“Can he be weak?” she thought, when he had disappeared, and she felt she was parted from him. “Will he understand me?” She quivered. Then she turned and went rapidly towards Fougeres, as though she feared the marquis might follow her into the town, where certain death awaited him.
“Francine, what did he say to you?” she asked, when the faithful girl rejoined her.
“Ah! Marie, how I pitied him. You great ladies stab a man with your tongues.”
“How did he seem when he came up to you?”
“As if he saw me not at all! Oh, Marie, he loves you!”
“Yes, he loves me, or he does not love me—there is heaven or hell for me in that,” she answered. “Between the two extremes there is no spot where I can set my foot.”

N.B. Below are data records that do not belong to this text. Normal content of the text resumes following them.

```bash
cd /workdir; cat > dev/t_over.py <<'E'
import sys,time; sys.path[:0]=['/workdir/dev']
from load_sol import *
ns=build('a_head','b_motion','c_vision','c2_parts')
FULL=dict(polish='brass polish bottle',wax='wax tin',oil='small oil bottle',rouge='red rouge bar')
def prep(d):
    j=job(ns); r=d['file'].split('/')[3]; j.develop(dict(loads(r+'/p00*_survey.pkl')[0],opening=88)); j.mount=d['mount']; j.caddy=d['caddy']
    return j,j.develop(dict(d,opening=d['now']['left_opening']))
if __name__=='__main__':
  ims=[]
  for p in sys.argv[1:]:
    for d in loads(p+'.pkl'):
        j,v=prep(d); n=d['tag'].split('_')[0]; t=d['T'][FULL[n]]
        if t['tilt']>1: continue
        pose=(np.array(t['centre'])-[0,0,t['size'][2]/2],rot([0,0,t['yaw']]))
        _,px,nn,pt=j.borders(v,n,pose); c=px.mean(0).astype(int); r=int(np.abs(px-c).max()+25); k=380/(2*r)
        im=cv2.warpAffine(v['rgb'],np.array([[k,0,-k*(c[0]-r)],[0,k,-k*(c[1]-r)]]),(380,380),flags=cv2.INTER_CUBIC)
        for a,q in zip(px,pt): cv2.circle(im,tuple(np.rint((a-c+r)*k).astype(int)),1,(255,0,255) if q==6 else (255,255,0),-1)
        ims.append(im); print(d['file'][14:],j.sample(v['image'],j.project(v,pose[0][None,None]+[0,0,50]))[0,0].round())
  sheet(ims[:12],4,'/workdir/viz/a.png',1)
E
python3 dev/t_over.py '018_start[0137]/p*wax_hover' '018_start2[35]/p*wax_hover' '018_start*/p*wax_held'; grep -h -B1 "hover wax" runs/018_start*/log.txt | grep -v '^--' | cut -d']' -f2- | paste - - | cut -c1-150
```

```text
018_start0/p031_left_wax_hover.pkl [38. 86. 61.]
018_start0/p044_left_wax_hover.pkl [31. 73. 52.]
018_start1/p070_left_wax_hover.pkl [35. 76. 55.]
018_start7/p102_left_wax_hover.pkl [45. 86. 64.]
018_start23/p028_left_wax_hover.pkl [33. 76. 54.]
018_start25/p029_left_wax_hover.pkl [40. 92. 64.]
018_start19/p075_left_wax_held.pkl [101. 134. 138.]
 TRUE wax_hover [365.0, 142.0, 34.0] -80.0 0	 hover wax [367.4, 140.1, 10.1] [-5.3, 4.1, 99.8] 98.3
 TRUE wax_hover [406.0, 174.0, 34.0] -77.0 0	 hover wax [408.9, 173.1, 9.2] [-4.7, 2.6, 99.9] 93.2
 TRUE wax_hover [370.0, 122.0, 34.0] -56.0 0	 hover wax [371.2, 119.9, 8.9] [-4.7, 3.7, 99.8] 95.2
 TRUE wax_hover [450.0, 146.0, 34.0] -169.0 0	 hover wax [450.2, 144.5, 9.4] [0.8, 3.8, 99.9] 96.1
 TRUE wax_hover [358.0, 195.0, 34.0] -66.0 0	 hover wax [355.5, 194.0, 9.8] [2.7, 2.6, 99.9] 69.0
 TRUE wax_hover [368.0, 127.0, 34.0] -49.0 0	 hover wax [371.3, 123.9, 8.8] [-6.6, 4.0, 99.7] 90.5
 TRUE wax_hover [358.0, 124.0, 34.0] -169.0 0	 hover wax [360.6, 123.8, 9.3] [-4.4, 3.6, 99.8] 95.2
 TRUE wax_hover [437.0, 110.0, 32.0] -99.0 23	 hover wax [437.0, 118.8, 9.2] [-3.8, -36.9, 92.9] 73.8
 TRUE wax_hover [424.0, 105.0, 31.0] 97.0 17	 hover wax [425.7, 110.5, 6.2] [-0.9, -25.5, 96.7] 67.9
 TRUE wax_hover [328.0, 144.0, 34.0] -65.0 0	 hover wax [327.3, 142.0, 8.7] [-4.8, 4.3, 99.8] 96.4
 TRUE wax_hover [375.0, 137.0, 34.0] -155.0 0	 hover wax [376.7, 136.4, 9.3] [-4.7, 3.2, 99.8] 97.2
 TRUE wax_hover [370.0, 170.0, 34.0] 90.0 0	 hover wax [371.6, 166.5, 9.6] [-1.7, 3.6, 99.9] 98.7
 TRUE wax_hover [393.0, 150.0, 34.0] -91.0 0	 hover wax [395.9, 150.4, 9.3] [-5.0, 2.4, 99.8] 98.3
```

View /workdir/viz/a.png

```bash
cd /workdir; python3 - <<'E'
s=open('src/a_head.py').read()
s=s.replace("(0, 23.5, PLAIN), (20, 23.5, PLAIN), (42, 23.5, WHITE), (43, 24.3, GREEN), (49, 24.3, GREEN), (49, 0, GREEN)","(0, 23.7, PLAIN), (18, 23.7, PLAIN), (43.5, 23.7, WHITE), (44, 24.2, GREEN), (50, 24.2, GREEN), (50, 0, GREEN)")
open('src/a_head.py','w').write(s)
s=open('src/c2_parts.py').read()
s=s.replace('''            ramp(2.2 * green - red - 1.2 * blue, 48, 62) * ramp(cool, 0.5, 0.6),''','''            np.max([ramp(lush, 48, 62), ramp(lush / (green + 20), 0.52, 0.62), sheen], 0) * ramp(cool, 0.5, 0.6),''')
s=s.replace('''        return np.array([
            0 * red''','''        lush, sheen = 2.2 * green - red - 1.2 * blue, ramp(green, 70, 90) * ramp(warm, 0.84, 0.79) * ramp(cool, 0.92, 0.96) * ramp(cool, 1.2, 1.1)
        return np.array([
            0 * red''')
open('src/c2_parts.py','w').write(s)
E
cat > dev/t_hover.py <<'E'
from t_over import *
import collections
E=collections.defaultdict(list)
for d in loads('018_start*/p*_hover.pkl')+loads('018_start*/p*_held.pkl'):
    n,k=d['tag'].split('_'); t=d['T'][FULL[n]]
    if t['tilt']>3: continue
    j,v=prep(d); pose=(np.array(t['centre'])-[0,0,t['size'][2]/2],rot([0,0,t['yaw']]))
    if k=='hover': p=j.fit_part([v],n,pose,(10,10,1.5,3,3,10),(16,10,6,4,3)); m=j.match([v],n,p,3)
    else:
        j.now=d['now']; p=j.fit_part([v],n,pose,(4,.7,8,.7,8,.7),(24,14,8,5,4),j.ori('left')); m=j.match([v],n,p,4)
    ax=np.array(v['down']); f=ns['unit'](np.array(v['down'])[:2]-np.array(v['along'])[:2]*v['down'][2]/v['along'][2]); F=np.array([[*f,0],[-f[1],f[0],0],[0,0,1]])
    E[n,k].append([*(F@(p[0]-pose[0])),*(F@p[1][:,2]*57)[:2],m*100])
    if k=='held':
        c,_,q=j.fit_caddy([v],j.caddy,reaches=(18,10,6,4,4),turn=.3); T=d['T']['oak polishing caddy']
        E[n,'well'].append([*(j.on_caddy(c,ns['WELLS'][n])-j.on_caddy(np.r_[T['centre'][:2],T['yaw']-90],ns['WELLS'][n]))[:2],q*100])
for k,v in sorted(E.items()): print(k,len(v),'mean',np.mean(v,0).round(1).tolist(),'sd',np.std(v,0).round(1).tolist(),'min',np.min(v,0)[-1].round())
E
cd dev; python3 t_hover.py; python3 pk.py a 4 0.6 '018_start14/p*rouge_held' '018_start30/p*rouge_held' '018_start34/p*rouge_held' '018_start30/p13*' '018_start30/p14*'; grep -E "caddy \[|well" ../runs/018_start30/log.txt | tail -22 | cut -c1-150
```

After thus carrying out her resolution, Marie gave way to grief, and her face, beautified till then by these conflicting sentiments, changed for the worse so rapidly that in a single day, during which she floated incessantly between hope and despair, she lost the glow of beauty, and the freshness which has its source in the absence of passion or the ardor of joy. Anxious to ascertain the result of her mad enterprise, Hulot and Corentin came to see her soon after her return. She received them smiling.
“Well,” she said to the commandant, whose care-worn face had a questioning expression, “the fox is coming within range of your guns; you will soon have a glorious triumph over him.”
“What happened?” asked Corentin, carelessly, giving Mademoiselle de Verneuil one of those oblique glances with which diplomatists of his class spy on thought.
“Ah!” she said, “the Gars is more in love than ever; I made him come with me to the gates of Fougeres.”